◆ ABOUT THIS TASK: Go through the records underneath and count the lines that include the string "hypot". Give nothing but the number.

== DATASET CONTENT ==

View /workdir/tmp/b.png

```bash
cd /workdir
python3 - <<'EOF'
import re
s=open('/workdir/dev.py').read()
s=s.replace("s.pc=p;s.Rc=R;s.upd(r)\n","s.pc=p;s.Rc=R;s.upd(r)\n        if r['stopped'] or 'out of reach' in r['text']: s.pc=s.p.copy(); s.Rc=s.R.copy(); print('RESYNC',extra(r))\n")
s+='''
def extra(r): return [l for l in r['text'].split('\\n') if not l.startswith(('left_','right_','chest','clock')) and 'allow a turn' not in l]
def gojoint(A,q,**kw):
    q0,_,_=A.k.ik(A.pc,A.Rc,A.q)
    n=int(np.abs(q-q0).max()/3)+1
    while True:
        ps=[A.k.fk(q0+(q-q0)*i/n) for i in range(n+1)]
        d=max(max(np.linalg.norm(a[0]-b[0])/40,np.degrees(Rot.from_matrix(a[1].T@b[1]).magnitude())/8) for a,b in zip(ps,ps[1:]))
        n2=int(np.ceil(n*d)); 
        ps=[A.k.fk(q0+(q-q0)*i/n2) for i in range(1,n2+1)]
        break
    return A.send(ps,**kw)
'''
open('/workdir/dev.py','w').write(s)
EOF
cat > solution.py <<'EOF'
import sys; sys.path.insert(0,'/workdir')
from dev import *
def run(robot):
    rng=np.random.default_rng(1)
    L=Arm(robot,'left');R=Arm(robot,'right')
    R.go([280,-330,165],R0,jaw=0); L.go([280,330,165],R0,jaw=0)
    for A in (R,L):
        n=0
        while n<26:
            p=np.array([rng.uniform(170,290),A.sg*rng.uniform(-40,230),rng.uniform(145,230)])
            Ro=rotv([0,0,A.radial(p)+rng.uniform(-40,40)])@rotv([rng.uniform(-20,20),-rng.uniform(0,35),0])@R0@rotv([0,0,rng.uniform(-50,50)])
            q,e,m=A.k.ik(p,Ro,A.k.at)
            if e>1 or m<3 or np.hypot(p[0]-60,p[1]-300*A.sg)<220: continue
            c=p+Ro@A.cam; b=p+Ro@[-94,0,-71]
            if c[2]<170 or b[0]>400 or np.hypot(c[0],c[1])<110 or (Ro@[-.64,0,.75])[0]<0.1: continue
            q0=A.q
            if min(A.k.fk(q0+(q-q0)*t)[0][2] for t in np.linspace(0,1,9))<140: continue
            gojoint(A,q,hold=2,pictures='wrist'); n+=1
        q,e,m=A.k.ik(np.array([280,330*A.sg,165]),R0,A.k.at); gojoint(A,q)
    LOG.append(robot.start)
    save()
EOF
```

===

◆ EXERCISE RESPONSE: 2